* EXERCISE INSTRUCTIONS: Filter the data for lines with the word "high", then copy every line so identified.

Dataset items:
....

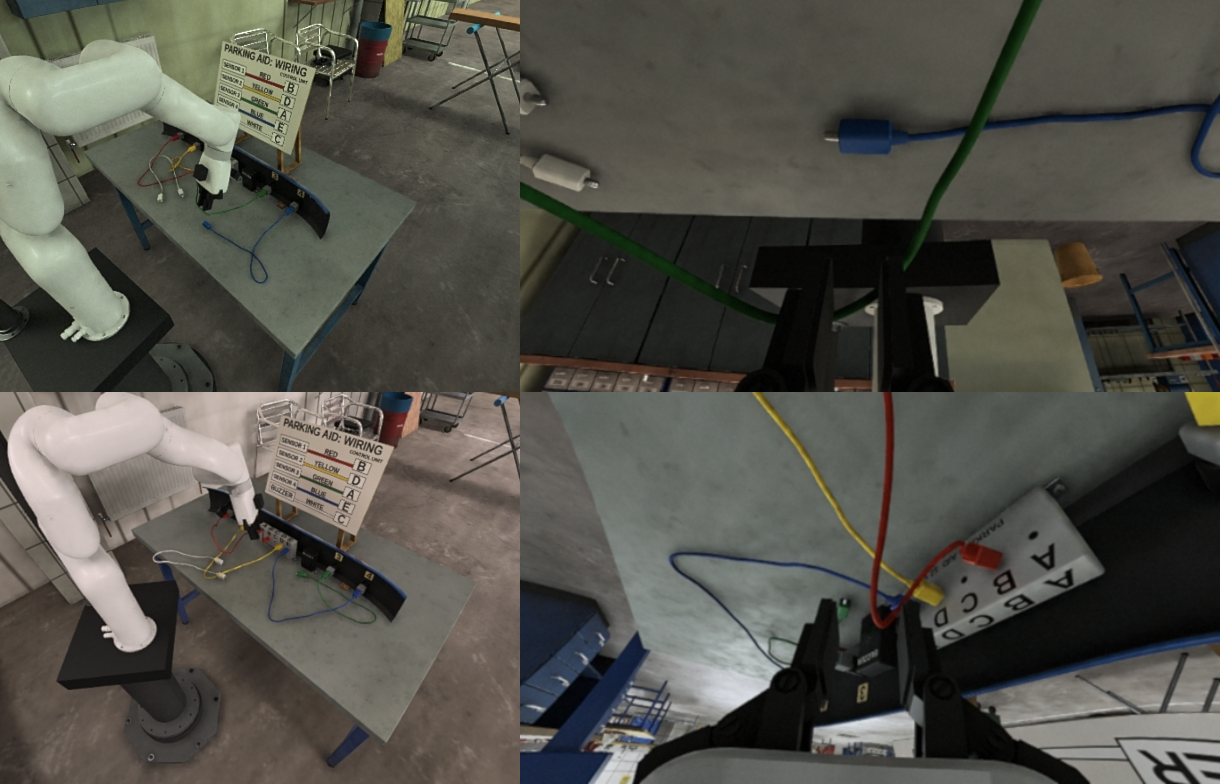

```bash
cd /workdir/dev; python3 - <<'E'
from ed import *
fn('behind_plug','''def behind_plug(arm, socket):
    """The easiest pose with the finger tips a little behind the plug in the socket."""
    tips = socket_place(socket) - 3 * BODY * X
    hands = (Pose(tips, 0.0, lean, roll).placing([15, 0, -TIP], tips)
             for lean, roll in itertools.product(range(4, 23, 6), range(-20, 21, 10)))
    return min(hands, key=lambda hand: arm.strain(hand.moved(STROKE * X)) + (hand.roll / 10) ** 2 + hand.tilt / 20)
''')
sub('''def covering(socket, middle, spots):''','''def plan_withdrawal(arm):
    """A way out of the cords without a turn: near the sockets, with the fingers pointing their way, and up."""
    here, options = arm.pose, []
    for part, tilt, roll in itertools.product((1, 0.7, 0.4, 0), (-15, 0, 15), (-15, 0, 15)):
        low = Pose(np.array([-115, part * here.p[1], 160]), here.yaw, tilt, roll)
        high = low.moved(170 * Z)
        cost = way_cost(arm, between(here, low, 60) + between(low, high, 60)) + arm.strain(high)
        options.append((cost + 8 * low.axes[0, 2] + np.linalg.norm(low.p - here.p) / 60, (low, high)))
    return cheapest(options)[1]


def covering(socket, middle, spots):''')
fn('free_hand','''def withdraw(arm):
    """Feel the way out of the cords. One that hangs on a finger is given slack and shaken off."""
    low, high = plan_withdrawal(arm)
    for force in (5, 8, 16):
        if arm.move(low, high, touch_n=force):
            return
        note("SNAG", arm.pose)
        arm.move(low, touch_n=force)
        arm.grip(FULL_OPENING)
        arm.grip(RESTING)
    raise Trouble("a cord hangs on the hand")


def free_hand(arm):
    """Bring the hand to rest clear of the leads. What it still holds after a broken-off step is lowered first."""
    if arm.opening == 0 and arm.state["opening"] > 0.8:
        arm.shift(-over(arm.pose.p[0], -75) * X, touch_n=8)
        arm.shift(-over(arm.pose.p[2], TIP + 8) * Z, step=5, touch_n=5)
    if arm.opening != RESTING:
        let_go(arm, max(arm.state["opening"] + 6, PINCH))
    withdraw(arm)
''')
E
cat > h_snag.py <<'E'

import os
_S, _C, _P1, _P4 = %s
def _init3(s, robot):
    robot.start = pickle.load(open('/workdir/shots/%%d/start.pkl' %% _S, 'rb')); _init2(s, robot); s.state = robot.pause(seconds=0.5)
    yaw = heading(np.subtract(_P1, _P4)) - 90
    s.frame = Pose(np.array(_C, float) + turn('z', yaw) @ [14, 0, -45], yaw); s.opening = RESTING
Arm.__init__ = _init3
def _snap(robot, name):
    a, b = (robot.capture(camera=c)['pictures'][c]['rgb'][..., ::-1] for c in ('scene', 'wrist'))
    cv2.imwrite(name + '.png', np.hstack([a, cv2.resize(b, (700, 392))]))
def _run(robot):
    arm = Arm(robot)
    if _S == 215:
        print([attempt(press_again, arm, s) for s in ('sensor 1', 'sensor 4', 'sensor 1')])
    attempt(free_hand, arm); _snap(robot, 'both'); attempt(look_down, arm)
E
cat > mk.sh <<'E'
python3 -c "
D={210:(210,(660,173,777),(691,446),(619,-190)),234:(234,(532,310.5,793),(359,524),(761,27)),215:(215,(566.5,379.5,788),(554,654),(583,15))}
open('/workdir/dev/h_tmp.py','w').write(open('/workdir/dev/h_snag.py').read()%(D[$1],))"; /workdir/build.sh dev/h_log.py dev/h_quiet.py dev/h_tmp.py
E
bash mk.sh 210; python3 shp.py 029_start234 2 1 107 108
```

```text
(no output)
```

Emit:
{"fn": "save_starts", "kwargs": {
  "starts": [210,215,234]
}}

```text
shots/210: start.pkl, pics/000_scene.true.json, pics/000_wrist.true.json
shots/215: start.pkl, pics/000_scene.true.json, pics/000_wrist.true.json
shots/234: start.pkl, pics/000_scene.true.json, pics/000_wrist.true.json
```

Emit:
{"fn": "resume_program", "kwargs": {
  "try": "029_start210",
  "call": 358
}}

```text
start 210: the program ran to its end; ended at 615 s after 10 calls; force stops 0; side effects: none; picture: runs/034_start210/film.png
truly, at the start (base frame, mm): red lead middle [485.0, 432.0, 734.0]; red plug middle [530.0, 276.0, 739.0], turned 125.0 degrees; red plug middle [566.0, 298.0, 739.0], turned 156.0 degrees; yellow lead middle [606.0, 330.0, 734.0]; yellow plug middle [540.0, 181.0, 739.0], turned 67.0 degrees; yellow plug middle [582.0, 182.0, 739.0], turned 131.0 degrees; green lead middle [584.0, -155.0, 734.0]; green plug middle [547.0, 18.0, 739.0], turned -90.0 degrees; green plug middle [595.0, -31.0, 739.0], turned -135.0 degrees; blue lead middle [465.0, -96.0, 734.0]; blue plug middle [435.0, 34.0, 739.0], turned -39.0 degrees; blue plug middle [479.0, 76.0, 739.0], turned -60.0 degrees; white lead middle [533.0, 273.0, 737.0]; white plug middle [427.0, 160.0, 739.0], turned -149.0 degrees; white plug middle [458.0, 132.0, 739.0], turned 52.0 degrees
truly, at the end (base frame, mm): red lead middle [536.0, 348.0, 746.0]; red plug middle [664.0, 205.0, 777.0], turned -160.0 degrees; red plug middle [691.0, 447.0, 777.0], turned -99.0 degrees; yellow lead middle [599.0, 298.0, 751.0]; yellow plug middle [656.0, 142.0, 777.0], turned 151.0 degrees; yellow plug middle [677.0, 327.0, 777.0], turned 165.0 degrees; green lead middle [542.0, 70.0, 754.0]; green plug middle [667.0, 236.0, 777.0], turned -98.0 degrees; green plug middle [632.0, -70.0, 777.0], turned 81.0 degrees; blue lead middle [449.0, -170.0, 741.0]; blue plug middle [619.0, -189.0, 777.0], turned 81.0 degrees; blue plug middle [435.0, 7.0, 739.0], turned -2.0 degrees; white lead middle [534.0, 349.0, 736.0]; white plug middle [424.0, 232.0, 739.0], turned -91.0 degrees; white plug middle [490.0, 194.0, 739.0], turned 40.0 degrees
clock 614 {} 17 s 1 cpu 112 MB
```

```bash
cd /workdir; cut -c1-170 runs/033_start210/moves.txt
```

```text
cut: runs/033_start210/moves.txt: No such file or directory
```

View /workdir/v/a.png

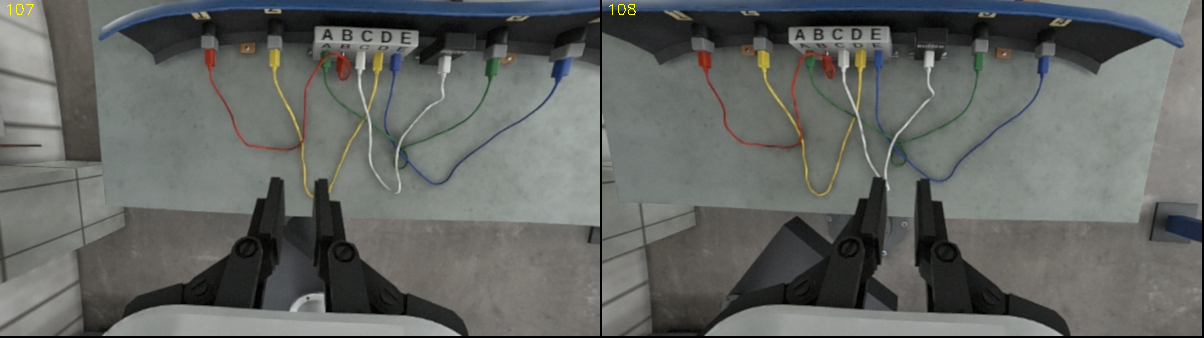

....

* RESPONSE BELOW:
        high = low.moved(170 * Z)
        cost = way_cost(arm, between(here, low, 60) + between(low, high, 60)) + arm.strain(high)
        options.append((cost + 8 * low.axes[0, 2] + np.linalg.norm(low.p - here.p) / 60, (low, high)))
    low, high = plan_withdrawal(arm)
        if arm.move(low, high, touch_n=force):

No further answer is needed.